Het biedt alleszins stof tot nadenken en dat zal ik doen, terwijl ik naar de Ronde van Vlaanderen kijk, hopend dat mijn favoriet, Wout van Aert, zal triomferen en ondertussen met gulzige tanden het chocoladen geschenk van een vooralsnog onbekende weldoener vermorzel.

paashaas3

Nooit opgeven

Iedere morgen strijk-en-zet, om tien uur ─ je kan er een klok op gelijkzetten ─ verlaat de man zijn woning, om met het optimisme van een missiepater naar de brievenbus te keutelen en die op inhoud te controleren.

Hij zal zo’n jaar of zestig zijn, schat ik, en hij zit niet alleen een woedend opgesloten in zijn vet, maar de natuur heeft hem ook qua schoonheid lelijk in de steek gelaten. Ik mocht en mag van mijn moeder eigenlijk niemand op het uiterlijk beoordelen, maar niettemin vermoed ik dat hij aan de bron der intelligentie slechts de lippen bevochtigd heeft. Hij heeft een gezicht van sla me dood maar ik weet het niet en zijn oogopslag doet slechts een minimum aan hersenactiviteit vermoeden. Ooit heeft hij wellicht grote dromen gekoesterd, maar het echte leven heeft hem niet veel gebracht. Zou hij bemind geweest zijn? Zou hij zelf iemand liefgehad hebben?

Hij drentelt dus iedere morgen naar zijn brievenbus. Welke boodschap hoopt hij daar aan te treffen en van wie zou die moeten komen? Groot en zichtbaar is telkens zijn teleurstelling als hij opnieuw en nog maar eens bot vangt en hooguit met een onnozele reclamefolder huiswaarts keert.

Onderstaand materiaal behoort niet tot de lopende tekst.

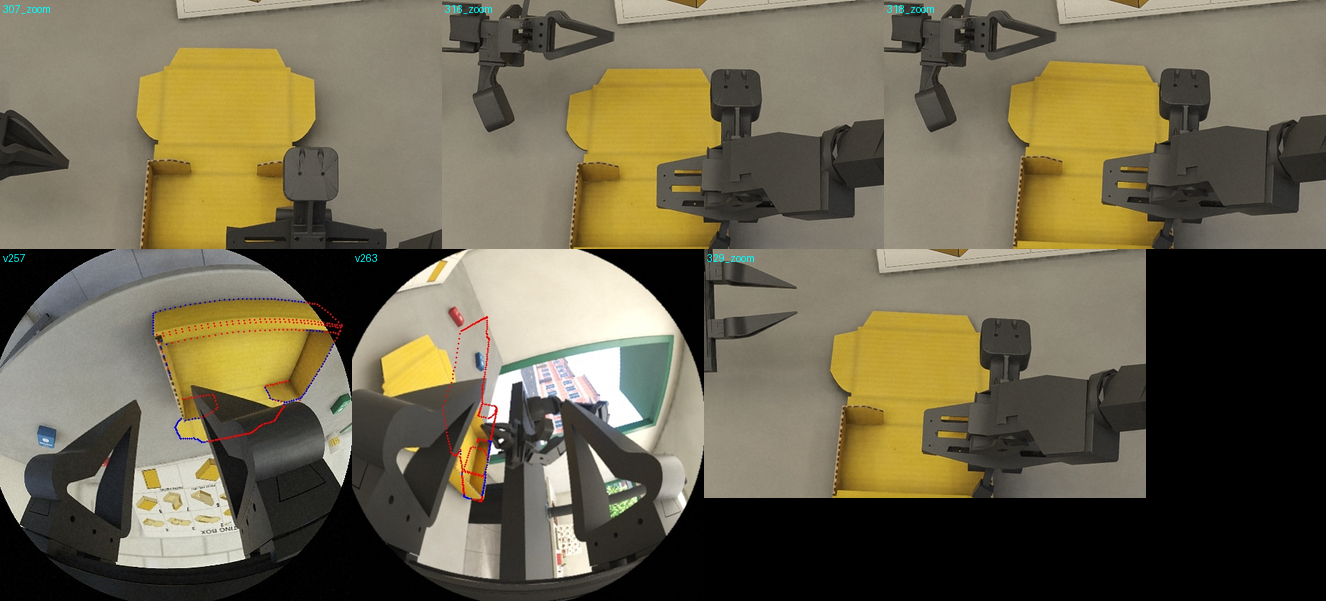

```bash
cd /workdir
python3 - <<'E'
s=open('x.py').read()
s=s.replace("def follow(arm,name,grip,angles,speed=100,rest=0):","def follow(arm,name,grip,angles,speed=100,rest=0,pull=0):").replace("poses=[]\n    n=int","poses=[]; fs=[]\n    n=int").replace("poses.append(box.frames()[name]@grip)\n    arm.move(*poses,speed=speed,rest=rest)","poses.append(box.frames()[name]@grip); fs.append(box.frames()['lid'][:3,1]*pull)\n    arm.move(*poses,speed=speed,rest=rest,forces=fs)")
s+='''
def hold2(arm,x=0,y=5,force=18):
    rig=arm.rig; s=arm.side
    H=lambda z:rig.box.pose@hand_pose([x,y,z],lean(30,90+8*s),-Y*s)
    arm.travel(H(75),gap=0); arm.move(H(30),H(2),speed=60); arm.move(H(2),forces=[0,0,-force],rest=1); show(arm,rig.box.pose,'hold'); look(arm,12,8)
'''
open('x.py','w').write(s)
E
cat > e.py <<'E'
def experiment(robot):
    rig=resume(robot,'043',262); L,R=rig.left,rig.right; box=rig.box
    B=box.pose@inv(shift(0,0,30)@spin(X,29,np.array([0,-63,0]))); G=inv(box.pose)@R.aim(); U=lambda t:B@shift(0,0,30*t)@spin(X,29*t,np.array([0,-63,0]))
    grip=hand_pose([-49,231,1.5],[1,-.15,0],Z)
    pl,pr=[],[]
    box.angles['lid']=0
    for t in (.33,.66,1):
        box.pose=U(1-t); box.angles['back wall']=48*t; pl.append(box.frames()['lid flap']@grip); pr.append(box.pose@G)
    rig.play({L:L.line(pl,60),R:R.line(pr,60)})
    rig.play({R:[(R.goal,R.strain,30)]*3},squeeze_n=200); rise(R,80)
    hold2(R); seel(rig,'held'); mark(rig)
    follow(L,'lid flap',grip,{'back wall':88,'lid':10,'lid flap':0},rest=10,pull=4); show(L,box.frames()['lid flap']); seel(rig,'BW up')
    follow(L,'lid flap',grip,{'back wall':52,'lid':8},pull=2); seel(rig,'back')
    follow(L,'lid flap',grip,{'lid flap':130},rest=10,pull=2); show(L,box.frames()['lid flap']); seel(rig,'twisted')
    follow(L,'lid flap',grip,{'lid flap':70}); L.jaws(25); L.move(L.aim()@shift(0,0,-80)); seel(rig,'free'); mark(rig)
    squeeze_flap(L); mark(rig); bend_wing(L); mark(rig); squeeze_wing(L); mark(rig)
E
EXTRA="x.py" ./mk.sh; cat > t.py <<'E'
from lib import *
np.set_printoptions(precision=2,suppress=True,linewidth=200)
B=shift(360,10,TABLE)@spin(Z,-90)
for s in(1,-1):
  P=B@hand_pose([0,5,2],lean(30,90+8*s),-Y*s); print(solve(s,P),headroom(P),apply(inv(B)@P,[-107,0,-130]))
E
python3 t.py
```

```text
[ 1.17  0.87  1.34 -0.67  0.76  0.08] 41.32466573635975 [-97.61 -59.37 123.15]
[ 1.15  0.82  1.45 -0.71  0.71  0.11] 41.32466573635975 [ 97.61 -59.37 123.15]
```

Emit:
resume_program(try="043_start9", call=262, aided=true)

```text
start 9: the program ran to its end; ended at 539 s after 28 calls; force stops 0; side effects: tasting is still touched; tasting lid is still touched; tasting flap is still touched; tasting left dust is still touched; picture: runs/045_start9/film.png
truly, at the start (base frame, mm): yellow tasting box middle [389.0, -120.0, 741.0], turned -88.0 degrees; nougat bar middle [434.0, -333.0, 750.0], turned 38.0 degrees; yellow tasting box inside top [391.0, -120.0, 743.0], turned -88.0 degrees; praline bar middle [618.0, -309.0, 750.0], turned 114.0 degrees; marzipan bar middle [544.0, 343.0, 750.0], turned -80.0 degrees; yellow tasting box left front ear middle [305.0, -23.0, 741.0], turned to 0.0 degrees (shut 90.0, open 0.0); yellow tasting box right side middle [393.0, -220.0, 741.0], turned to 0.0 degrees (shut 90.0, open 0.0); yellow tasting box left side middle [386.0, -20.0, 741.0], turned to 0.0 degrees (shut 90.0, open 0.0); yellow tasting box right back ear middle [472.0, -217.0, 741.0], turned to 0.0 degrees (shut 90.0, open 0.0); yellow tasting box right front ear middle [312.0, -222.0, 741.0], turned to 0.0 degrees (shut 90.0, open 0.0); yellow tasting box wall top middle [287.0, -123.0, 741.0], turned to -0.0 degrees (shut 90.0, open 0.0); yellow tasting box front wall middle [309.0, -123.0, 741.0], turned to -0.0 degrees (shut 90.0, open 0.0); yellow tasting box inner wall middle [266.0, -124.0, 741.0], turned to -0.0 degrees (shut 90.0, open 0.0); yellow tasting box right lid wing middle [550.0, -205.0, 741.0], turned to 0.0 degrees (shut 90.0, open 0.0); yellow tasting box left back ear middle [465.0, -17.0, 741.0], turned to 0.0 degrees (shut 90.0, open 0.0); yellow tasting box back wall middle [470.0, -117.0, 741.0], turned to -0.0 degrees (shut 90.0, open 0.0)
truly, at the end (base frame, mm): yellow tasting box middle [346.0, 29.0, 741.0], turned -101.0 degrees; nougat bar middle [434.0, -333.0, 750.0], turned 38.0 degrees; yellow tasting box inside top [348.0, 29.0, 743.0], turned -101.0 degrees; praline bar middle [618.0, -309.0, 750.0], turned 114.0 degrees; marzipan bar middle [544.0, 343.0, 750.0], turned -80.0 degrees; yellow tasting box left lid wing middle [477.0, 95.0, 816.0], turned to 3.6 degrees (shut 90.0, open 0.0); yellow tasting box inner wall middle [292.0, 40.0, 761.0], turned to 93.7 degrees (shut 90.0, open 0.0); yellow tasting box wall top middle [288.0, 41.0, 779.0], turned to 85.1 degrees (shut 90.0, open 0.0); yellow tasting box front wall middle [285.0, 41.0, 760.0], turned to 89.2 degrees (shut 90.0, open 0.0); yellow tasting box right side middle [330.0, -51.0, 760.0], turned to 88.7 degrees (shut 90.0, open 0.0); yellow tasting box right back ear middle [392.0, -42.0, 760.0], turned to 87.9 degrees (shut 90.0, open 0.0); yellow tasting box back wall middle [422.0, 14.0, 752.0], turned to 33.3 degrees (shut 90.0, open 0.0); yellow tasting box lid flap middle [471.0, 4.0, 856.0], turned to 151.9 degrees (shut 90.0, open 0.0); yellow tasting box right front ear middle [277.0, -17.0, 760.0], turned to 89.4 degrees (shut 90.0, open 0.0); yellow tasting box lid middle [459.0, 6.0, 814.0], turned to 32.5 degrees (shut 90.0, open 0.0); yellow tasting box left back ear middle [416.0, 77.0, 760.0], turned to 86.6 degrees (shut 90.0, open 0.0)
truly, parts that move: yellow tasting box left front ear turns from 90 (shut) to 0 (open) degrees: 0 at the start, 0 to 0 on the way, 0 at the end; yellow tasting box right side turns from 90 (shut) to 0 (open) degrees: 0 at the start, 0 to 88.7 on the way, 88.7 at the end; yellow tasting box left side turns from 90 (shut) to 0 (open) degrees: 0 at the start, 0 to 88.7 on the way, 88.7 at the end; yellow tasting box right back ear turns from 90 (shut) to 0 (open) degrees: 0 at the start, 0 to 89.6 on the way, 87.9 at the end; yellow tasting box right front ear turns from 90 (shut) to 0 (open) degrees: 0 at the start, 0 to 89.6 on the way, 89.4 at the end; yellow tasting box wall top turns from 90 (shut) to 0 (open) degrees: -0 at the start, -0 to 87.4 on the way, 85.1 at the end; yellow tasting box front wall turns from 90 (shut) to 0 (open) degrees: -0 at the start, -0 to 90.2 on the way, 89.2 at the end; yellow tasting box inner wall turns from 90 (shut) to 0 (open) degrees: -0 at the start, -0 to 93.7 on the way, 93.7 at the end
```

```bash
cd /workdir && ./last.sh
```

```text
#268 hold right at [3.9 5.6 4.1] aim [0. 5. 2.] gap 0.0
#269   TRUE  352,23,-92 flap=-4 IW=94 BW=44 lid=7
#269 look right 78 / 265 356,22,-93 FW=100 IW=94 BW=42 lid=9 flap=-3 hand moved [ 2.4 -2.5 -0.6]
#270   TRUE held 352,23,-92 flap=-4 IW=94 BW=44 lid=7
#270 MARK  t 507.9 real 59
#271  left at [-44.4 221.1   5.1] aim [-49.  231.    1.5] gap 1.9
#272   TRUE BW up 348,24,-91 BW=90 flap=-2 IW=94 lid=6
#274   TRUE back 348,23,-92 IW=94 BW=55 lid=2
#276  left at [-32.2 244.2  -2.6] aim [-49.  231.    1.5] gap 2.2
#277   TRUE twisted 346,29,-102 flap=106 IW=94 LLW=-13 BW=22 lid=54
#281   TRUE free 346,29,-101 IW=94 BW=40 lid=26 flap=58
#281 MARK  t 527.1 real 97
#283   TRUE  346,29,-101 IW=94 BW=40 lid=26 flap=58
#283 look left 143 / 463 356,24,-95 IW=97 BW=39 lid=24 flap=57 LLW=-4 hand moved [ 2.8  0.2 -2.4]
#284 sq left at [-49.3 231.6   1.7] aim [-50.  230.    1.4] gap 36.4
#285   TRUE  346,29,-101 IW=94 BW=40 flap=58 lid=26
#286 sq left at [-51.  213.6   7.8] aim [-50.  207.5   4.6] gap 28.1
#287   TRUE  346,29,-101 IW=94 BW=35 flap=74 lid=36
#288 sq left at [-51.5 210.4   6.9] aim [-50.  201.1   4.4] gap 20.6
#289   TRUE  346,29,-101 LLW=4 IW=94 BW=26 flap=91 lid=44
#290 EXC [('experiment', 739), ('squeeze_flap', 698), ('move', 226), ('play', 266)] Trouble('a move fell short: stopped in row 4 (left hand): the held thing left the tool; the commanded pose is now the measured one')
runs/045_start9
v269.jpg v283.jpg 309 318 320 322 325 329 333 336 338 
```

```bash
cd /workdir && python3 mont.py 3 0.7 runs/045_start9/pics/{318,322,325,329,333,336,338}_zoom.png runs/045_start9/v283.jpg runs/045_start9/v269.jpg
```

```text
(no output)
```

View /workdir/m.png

Ik speel met de gedachte om ter gelegenheid van het nieuwe jaar op anonieme wijze een kaartje met een vriendelijke wens in zijn bus te droppen. Zou hij daar blij mee zijn? Of zou hij talloze dagen en nachten prakkeseren over wie hem die onverwachte attentie bezorgd heeft?

Niet doen dus.

Rood geklauwd

─”Ik val nooit in slaap bij de televisie!” protesteerde de man, nadat zijn echtgenote hem daar op nogal spottende wijze van beschuldigd had.
─”Je hebt overschot van gelijk”, antwoordde de vrouw. “Je valt niet in slaap, maar je gaat knock-out; je snurkt als een varken en je bent met geen kanon wakker te krijgen.”

Deze woordenwisseling greep een paar maanden geleden plaats en ik was daar zowel oor- als ooggetuige van, maar besloot wijselijk om me niet in het gesprek te mengen. Partij kiezen, beperk ik tot het stemhokje, waar ik ─ ik vertel jullie geen nieuws ─ steevast de voorkeur geef aan N-VA, wat volgens mij iedere weldenkende Vlaming zou moeten doen, maar ieder zijn meug, zei de boer, en hij at paardenvijgen.

Ondertussen heeft de echtgenote in kwestie haar man een onomstotelijk bewijs geleverd van hetgeen zij beweerde en hij ontkende. Terwijl hij zich bij de televisie in de betovering van een lethargische slaap bevond, bestond ze het om zijn teennagels te lakken in een hartstochtelijk rode kleur die de ogen teisterde.
─”Wel godverdomme hier en gunter!” riep de man toen hij ontwaakte. “Wat is dit nu voor ongein?”
─”Dat moet nochtans gebeurd zijn terwijl je niet lag te slapen bij de televisie”, schamperde zijn wederhelft.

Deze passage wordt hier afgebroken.